Pues un joven llamado Terboven, bajo las órdenes directas de Hitler, había estado atemorizando y matando al pueblo noruego durante cinco años. Pero gracias a Dios, los demás aguantamos. ¿A usted le parece el alemán un pueblo culto?

No contesté.

Repitió la pregunta.

Lo miré y no contesté.

Si yo fuera el comisario, le permitiría leer todos los periódicos. Su juicio se aplaza hasta el 22 de septiembre.

*

Es decir, tres meses.

Leo, holgazaneo y hago solitarios.

Con el fin de ejercitar las piernas en mi estrecho campo medido, subo la colina haciendo un gran esfuerzo. Es muy empinada y por algunas partes tengo que agarrarme a un palo puntiagudo para no volver a resbalar hasta abajo. Y eso no es todo: también me siento tan vergonzosamente mareado que me entran ganas de vomitar, y tengo que tragar a la fuerza. He empezado demasiado tarde a escalar. Repito la excursión día tras día y voy progresando en la materia, pero me tiembla todo el cuerpo cuando llego arriba.

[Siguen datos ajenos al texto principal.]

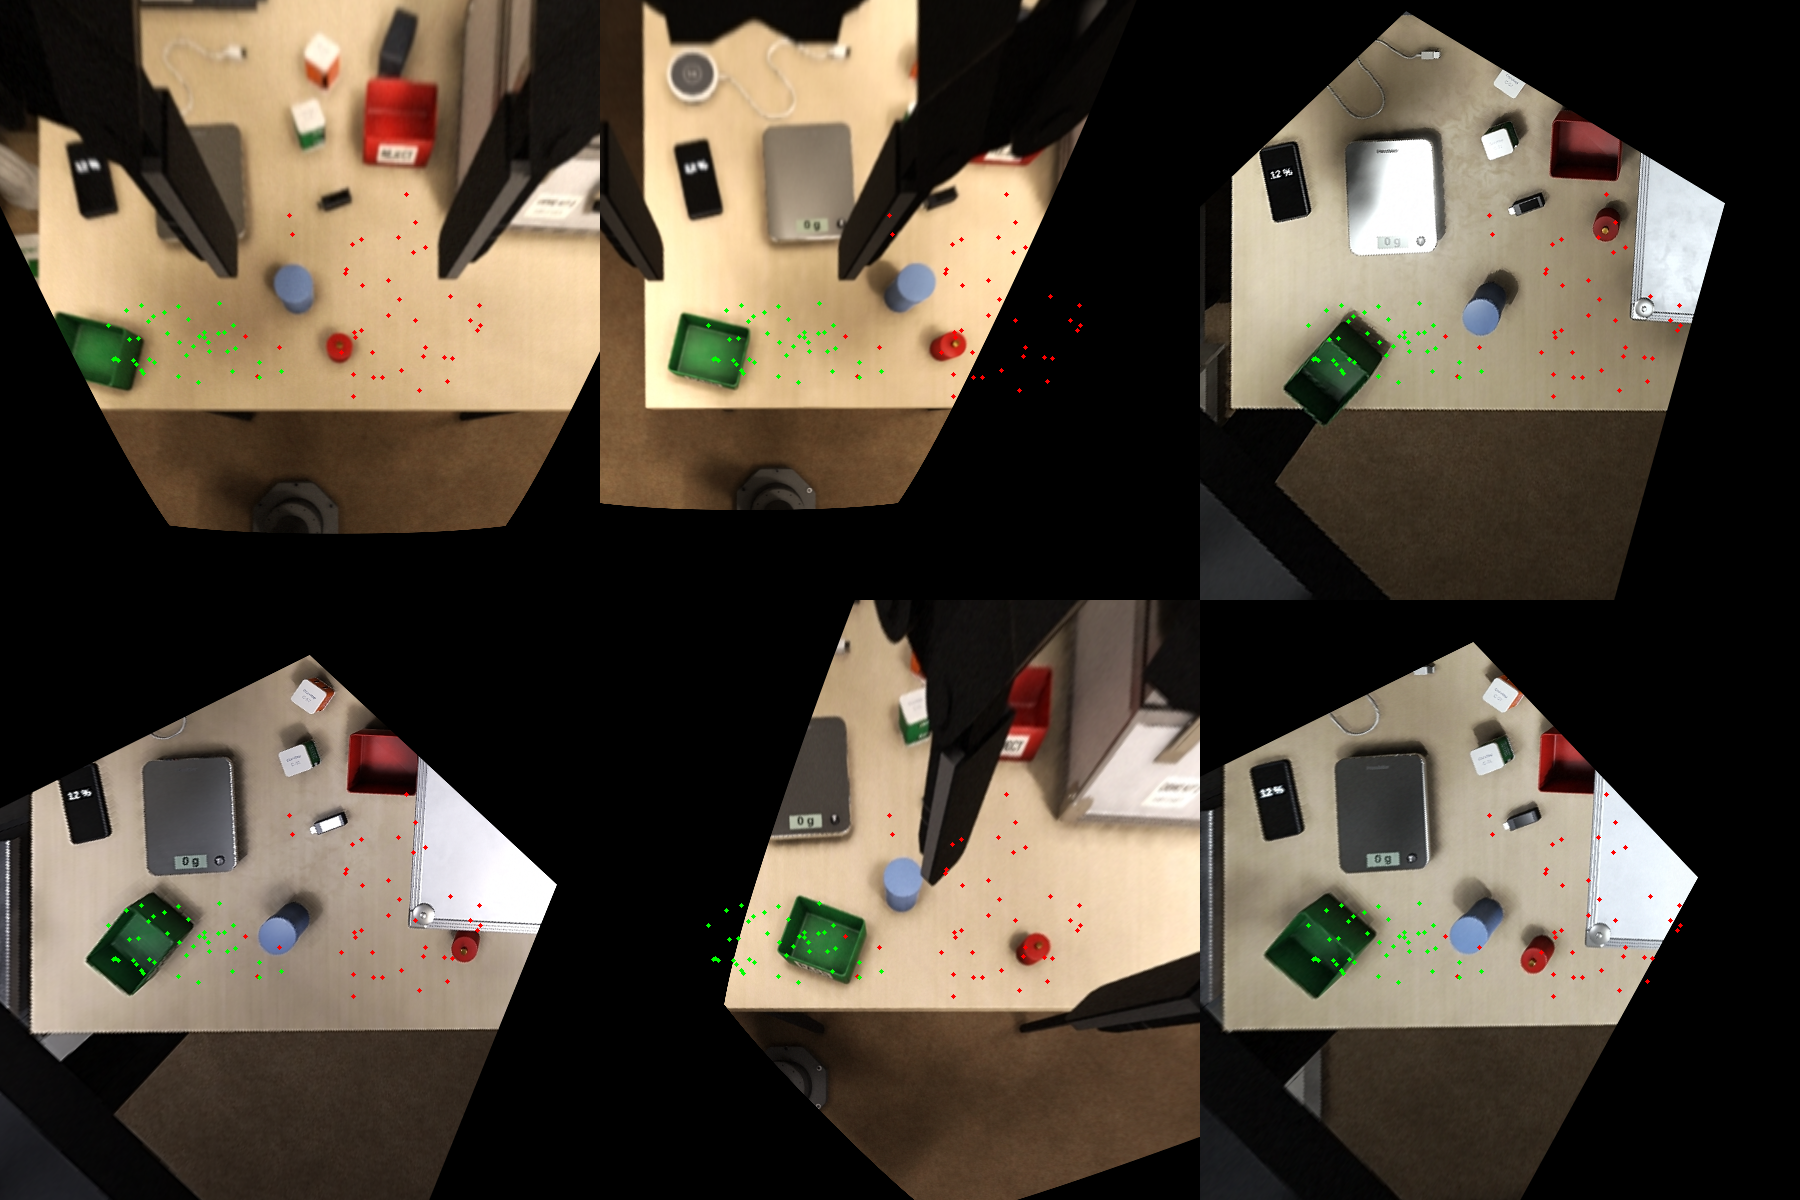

En lo alto de la colina hay una llanura. Me siento allí y veo un par de faros, la boca del puerto de Grimstad y unos veinte o treinta kilómetros hacia Skagerak. Al principio tengo que estarme quieto y no me atrevo a levantarme y hacerme el fuerte, pero mi cerebro se pasea y trabaja. Miro el reloj —pero bueno, no he tardado más que unos miserables minutos en la subida, y aquí estoy, sentado en la cima, disfrutando de mí mismo como si hubiera hecho realmente algo. Para que sea una excursión tengo que pensar en conseguir bajar por el otro lado de la ladera y volver a escondidas al hospital.

Lo consigo, bajo muy bien. Pero me encuentro un camino, no me atrevo a cogerlo y tal vez toparme con alguien. Y cuando miro el reloj aún no hay rastro de excursión, simplemente tengo que dar la vuelta y cruzar la ladera una vez más.

También eso me resultó fácil, aunque, tonto de mí, me caí y me apoyé en el brazo. Conseguí volver al hospital sentándome sobre una ramas llenas de hojas y dejándome deslizar.

He de decir que todo esto no estuvo tan mal planeado ni realizado por mi parte. No hice ningún cambio después en esas excursiones. Lo único que podía temer era que un policía fuera a buscarme al hospital durante mi ausencia.

Pero cuando tras días y semanas se me ocurrió pensar en lo provechoso de esas excursiones por la ladera, no me sentía muy satisfecho. No era el trabajo adecuado para mis músculos y miembros, me costaba demasiado esfuerzo, sudaba y me agotaba sin sentirme más ágil. Mis pies seguían marchitos debajo de mí. Por añadidura, mis zapatos no habían aguantado el suplicio, y se habían roto tanto por arriba como por abajo. Y no tenía otros.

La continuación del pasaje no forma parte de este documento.